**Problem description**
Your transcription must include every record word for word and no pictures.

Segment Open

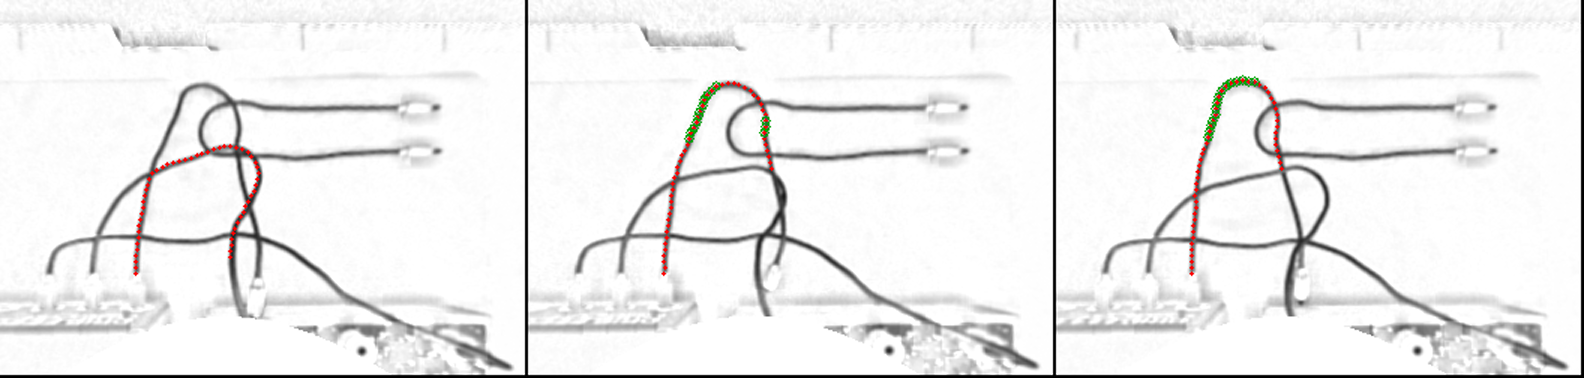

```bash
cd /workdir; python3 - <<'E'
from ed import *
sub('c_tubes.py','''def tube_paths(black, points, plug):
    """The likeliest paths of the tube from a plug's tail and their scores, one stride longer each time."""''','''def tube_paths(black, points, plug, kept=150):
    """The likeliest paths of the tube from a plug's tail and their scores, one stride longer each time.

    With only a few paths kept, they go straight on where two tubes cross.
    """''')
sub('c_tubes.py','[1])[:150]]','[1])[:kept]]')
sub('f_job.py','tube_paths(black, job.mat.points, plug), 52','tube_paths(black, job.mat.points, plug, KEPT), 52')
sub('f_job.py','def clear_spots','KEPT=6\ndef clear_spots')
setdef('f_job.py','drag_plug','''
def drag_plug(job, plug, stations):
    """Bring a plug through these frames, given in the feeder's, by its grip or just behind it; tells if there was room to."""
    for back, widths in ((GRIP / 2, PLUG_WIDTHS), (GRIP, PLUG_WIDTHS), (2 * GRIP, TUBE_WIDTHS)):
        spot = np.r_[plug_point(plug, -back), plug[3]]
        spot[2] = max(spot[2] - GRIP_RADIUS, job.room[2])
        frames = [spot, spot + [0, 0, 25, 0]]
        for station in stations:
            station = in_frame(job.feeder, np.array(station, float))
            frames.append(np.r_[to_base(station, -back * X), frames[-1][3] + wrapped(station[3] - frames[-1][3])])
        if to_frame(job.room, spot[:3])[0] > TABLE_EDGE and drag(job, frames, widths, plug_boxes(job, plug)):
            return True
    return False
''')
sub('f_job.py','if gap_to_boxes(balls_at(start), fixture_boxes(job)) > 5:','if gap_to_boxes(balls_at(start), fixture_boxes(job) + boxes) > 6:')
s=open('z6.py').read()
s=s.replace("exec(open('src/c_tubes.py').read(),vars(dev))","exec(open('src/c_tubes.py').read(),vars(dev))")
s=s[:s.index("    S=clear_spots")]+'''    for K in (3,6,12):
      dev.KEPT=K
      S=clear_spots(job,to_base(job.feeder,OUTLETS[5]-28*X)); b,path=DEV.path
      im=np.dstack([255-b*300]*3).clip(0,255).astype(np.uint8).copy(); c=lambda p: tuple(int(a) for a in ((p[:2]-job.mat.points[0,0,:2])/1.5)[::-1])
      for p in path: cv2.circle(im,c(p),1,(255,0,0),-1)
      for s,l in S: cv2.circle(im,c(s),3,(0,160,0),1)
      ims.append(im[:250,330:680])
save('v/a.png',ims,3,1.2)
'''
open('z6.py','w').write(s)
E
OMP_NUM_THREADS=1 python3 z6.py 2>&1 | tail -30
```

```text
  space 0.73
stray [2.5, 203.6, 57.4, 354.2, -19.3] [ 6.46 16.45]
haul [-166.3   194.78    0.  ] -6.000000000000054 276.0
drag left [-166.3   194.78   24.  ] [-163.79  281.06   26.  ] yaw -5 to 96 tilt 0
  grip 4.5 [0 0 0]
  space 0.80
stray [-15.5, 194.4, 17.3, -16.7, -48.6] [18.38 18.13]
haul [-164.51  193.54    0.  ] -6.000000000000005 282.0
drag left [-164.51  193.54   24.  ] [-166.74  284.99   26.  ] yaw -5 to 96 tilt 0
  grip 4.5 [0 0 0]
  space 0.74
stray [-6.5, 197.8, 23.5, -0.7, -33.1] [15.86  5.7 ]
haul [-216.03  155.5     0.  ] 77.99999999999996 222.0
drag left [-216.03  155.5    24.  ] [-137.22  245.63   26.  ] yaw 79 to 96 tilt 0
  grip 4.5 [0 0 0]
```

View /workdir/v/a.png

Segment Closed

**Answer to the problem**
```bash
cd /workdir; python3 - <<'E'
from ed import *
sub('c_tubes.py','''def tube_paths(black, points, plug):
    """The likeliest paths of the tube from a plug's tail and their scores, one stride longer each time."""''','''def tube_paths(black, points, plug, kept=150):
    """The likeliest paths of the tube from a plug's tail and their scores, one stride longer each time.

    With only a few paths kept, they go straight on where two tubes cross.
    """''')
sub('c_tubes.py','[1])[:150]]','[1])[:kept]]')
sub('f_job.py','tube_paths(black, job.mat.points, plug), 52','tube_paths(black, job.mat.points, plug, KEPT), 52')
sub('f_job.py','def clear_spots','KEPT=6\ndef clear_spots')
setdef('f_job.py','drag_plug','''
def drag_plug(job, plug, stations):
    """Bring a plug through these frames, given in the feeder's, by its grip or just behind it; tells if there was room to."""
    for back, widths in ((GRIP / 2, PLUG_WIDTHS), (GRIP, PLUG_WIDTHS), (2 * GRIP, TUBE_WIDTHS)):
        spot = np.r_[plug_point(plug, -back), plug[3]]
        spot[2] = max(spot[2] - GRIP_RADIUS, job.room[2])
        frames = [spot, spot + [0, 0, 25, 0]]
        for station in stations:
            station = in_frame(job.feeder, np.array(station, float))
            frames.append(np.r_[to_base(station, -back * X), frames[-1][3] + wrapped(station[3] - frames[-1][3])])
        if to_frame(job.room, spot[:3])[0] > TABLE_EDGE and drag(job, frames, widths, plug_boxes(job, plug)):
            return True
    return False
''')
sub('f_job.py','if gap_to_boxes(balls_at(start), fixture_boxes(job)) > 5:','if gap_to_boxes(balls_at(start), fixture_boxes(job) + boxes) > 6:')
s=open('z6.py').read()
s=s.replace("exec(open('src/c_tubes.py').read(),vars(dev))","exec(open('src/c_tubes.py').read(),vars(dev))")
s=s[:s.index("    S=clear_spots")]+'''    for K in (3,6,12):
      dev.KEPT=K
      S=clear_spots(job,to_base(job.feeder,OUTLETS[5]-28*X)); b,path=DEV.path
      im=np.dstack([255-b*300]*3).clip(0,255).astype(np.uint8).copy(); c=lambda p: tuple(int(a) for a in ((p[:2]-job.mat.points[0,0,:2])/1.5)[::-1])
      for p in path: cv2.circle(im,c(p),1,(255,0,0),-1)
      for s,l in S: cv2.circle(im,c(s),3,(0,160,0),1)
      ims.append(im[:250,330:680])
save('v/a.png',ims,3,1.2)
'''
open('z6.py','w').write(s)
E
OMP_NUM_THREADS=1 python3 z6.py 2>&1 | tail -30
```

```text
  space 0.73
stray [2.5, 203.6, 57.4, 354.2, -19.3] [ 6.46 16.45]
haul [-166.3   194.78    0.  ] -6.000000000000054 276.0
drag left [-166.3   194.78   24.  ] [-163.79  281.06   26.  ] yaw -5 to 96 tilt 0
  grip 4.5 [0 0 0]
  space 0.80
stray [-15.5, 194.4, 17.3, -16.7, -48.6] [18.38 18.13]
haul [-164.51  193.54    0.  ] -6.000000000000005 282.0
drag left [-164.51  193.54   24.  ] [-166.74  284.99   26.  ] yaw -5 to 96 tilt 0
  grip 4.5 [0 0 0]
  space 0.74
stray [-6.5, 197.8, 23.5, -0.7, -33.1] [15.86  5.7 ]
haul [-216.03  155.5     0.  ] 77.99999999999996 222.0
drag left [-216.03  155.5    24.  ] [-137.22  245.63   26.  ] yaw 79 to 96 tilt 0
  grip 4.5 [0 0 0]
```

View /workdir/v/a.png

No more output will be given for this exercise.